Another silence floated over us after my speech, leaving me with a lingering feeling in my body. Why does this revelation take much more weight off me than the talk with Hyojin just now? Unfortunately, that same feeling wasn't rubbing off on Donghyuck, seeing how his expression didn't change at all. Did he even hear a word I say?

"You're really bad at comforting, you know?" His sudden voice startled me as I furrowed my eyes at his weird question.

"What?"

He finally looked at me, his eyes filled with familiar mockery as he said, "Usually, others would say just ignore him or I know how you feel, brushing away my feelings like a speck of dust. But you, on the other hand, dug deep into it and left holes everywhere, like a parasite." I couldn't believe what I was hearing.

"Here am I trying to help and you return it with an insult? You really have no gratitude whatsoever," I snarled, folding my arms as it was my turn to gaze into the distance. "Nevertheless, I stand by what I said." Of course, a person like him won't take genuine praise as it is; I was urged to take back whatever I said.

"Geez, you never wait for me to finish," he complained, "I'm saying you are the only one who actually made me feel lighter, so thank you for that."

The last part came out in a jumble of words that made it barely audible, but if I heard it correctly, he actually thanked me. But when else would I hear this again?

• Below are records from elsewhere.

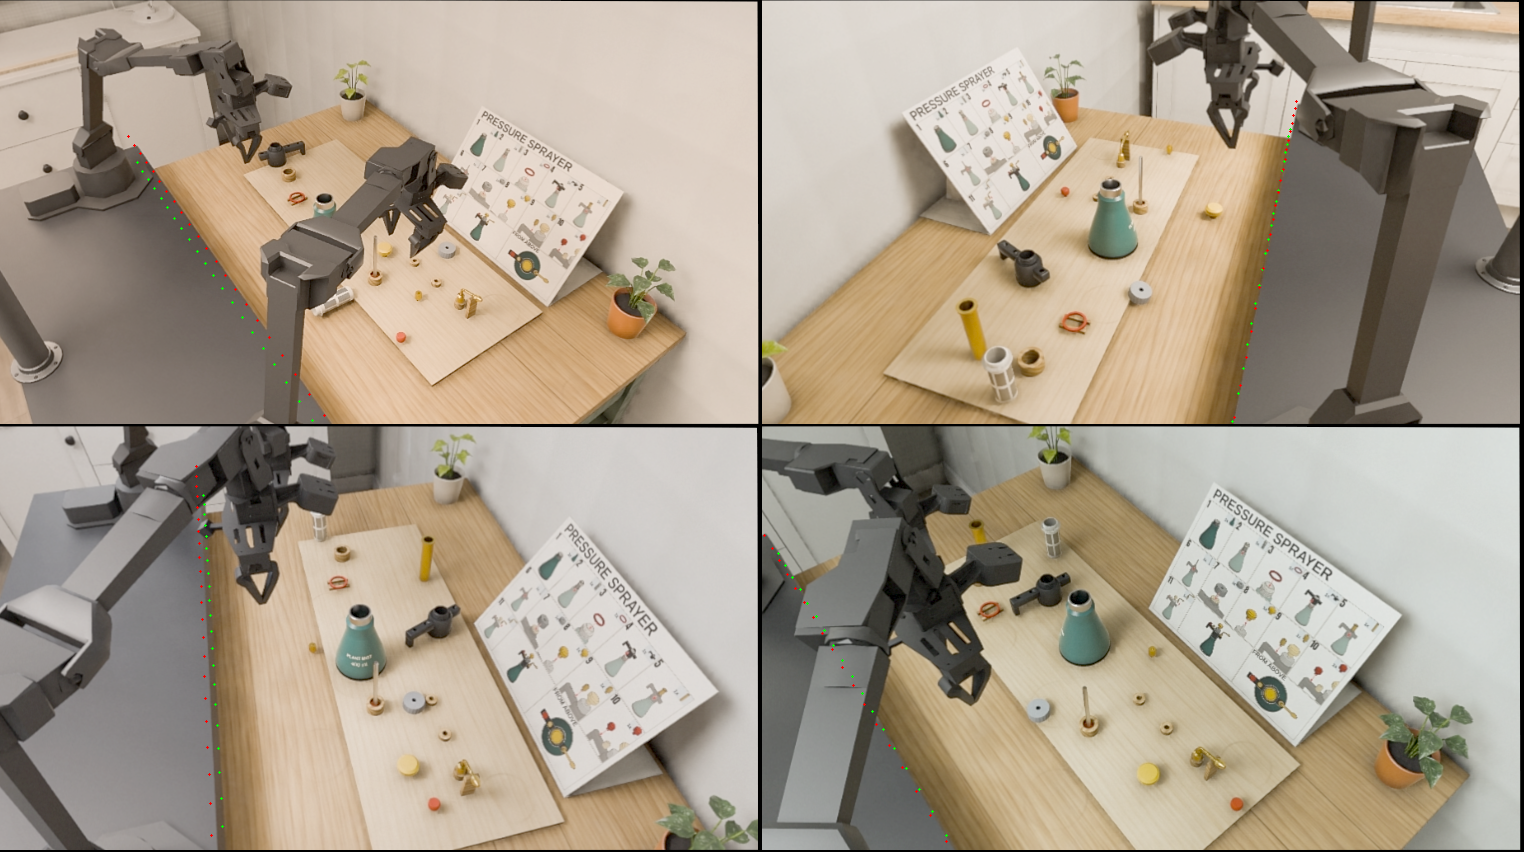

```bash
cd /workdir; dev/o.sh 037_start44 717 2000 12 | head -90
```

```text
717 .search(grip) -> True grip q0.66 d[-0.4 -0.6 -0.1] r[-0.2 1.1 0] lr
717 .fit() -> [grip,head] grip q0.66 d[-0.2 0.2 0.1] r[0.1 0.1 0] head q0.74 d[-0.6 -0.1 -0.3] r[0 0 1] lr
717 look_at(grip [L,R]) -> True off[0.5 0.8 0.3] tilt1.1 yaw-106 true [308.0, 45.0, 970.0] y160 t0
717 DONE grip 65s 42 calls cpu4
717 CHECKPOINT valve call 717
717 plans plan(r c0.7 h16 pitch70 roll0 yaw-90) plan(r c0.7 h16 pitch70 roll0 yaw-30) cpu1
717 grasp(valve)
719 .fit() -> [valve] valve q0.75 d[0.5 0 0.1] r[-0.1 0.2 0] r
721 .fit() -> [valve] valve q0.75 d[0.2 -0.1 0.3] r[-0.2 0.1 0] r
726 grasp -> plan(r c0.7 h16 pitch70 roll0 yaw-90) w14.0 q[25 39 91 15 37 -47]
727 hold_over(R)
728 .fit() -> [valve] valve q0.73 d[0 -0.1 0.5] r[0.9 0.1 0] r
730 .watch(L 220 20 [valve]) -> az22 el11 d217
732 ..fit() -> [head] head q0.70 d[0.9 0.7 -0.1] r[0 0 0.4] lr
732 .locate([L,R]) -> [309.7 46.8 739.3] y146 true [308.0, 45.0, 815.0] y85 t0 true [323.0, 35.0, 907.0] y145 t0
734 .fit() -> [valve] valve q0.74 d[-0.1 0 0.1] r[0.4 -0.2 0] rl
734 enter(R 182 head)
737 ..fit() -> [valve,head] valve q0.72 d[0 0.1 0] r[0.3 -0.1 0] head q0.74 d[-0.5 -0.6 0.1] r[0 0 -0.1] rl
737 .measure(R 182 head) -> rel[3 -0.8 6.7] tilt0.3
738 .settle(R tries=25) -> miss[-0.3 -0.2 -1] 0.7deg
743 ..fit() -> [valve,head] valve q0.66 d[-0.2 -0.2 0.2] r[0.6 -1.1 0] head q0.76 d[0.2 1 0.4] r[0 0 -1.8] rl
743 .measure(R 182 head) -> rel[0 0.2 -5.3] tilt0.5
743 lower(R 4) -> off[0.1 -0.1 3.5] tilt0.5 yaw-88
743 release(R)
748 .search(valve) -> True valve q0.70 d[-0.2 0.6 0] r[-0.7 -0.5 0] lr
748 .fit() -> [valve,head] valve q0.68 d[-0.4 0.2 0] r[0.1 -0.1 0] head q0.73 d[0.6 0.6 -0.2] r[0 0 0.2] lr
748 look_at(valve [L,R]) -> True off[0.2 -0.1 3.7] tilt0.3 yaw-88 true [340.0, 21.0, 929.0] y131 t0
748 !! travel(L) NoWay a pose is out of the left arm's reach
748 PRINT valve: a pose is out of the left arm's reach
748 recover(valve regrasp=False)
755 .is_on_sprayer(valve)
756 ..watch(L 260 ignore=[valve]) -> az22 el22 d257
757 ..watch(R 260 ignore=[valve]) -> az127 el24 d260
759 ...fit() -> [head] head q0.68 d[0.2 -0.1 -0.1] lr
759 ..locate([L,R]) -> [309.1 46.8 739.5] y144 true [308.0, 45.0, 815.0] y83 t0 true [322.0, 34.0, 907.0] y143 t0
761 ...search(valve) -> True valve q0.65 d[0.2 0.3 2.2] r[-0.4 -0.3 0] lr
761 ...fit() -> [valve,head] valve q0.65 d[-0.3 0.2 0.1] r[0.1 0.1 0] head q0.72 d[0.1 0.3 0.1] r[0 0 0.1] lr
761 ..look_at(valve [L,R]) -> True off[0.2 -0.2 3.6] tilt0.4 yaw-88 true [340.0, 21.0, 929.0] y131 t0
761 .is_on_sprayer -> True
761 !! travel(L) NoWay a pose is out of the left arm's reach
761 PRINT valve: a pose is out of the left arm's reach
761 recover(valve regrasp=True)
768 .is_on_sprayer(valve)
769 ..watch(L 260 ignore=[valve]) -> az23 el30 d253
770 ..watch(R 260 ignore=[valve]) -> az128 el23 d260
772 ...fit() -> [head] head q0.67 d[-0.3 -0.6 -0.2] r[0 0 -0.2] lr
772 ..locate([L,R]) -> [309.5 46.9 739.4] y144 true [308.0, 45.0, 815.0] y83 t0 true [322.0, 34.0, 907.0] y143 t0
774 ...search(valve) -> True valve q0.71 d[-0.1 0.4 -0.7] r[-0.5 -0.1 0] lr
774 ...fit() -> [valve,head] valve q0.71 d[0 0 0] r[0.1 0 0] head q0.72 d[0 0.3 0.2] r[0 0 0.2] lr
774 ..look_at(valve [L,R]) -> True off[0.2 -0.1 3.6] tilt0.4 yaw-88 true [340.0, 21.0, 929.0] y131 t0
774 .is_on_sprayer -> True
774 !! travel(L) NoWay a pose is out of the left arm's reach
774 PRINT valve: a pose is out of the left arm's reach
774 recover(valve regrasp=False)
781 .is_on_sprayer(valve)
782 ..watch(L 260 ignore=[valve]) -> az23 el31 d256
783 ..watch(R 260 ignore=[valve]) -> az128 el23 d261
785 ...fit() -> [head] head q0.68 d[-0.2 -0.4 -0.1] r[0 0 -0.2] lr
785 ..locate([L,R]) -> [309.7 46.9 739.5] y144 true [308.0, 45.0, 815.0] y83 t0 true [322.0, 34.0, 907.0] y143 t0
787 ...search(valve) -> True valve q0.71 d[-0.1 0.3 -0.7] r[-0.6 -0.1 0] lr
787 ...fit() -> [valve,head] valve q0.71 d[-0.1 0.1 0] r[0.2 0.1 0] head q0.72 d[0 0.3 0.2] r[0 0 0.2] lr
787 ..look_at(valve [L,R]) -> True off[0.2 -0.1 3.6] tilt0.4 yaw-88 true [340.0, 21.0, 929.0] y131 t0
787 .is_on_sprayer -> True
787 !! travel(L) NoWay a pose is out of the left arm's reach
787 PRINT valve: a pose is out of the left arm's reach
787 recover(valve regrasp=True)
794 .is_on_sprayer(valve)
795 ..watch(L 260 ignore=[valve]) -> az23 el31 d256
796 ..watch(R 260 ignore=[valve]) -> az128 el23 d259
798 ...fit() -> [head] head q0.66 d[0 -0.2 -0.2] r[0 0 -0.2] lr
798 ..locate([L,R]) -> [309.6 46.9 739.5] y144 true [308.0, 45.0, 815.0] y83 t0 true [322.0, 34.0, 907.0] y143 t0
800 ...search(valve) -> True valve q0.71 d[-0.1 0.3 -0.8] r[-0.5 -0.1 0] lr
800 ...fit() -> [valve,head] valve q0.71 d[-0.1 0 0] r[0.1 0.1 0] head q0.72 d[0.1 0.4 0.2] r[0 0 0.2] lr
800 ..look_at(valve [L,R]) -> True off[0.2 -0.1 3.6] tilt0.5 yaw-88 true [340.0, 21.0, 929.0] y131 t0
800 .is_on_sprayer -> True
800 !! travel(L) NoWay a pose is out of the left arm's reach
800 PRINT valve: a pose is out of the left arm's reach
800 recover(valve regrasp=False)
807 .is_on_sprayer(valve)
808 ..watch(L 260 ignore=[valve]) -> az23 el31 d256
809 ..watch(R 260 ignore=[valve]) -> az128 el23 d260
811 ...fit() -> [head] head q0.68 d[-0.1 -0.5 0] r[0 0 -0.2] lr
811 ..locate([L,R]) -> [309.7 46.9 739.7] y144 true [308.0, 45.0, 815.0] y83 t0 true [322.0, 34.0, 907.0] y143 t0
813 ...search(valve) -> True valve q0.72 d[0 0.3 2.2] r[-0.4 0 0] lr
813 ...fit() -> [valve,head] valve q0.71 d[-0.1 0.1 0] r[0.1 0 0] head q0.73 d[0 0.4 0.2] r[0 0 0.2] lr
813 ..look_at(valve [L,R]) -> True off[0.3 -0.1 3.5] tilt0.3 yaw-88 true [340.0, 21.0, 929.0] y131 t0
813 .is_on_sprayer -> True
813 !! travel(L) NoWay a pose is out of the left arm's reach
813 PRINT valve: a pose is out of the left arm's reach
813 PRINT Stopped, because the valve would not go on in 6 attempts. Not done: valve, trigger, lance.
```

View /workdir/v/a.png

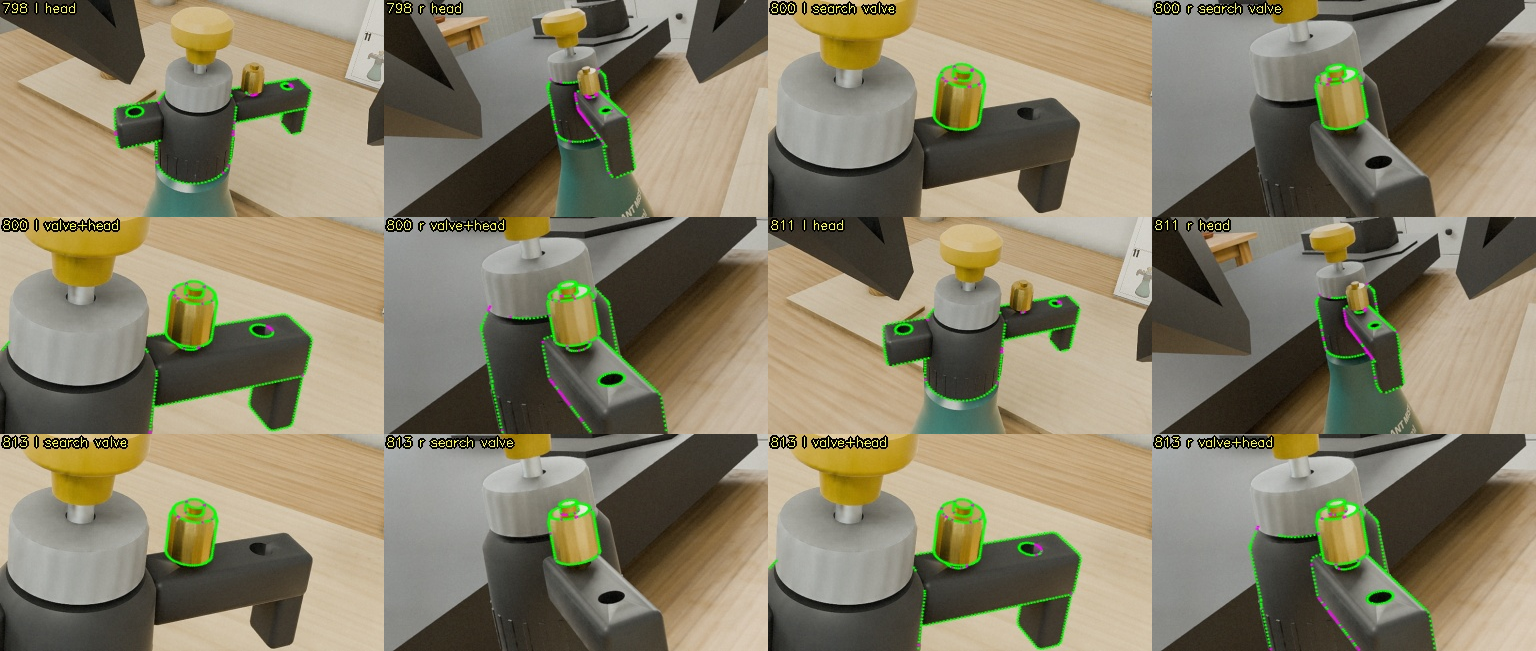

"What was that? I didn't hear you clearly," I asked nonchalantly, raising my eyebrows as I leaned my ear towards him. "Could you say it again?"

"Don't pull this shit on me," he snapped as he shifted away from me, but I wasn't done pestering him yet. "Gosh, I really didn't hear it, is it that hard to say it again?" I clicked my tongue, nudging his arm as he darted another glare at me. Geez, he really can't let his ego down for once.

Before I could give up, he grabbed the collar of my hoodie and pulled it towards him, causing me to stop right in front of his face. "I said thank you, happy?" He growled, his breath sending a chill down my spine as I froze on the spot, before he pushed me away a second later.

"Fine, don't need to get so worked up," I complained, rubbing my ear profusely to get rid of the disturbing feeling. What is this?

"Now, if you have nothing else to say, I'm going back," Donghyuck stated, but I stopped him before he could walk past me.

"Remember what I said, you're better than his words." I gave one last bit of advice, although I don't think he took it seriously as he smirked back.

"Sure." And then he left. Well, that went better than I expected, now to get back to the rest before they start thinking I got run over by a bicycle.

Zoom~ An object sped past me right then as I leapt back, my heart doing a full somersault. Gosh, I didn't mean literally.

I tried to calm myself down, but my heart wouldn't stop palpitating hard against my chest even with deep breathing. Something else was keeping my heart rate up.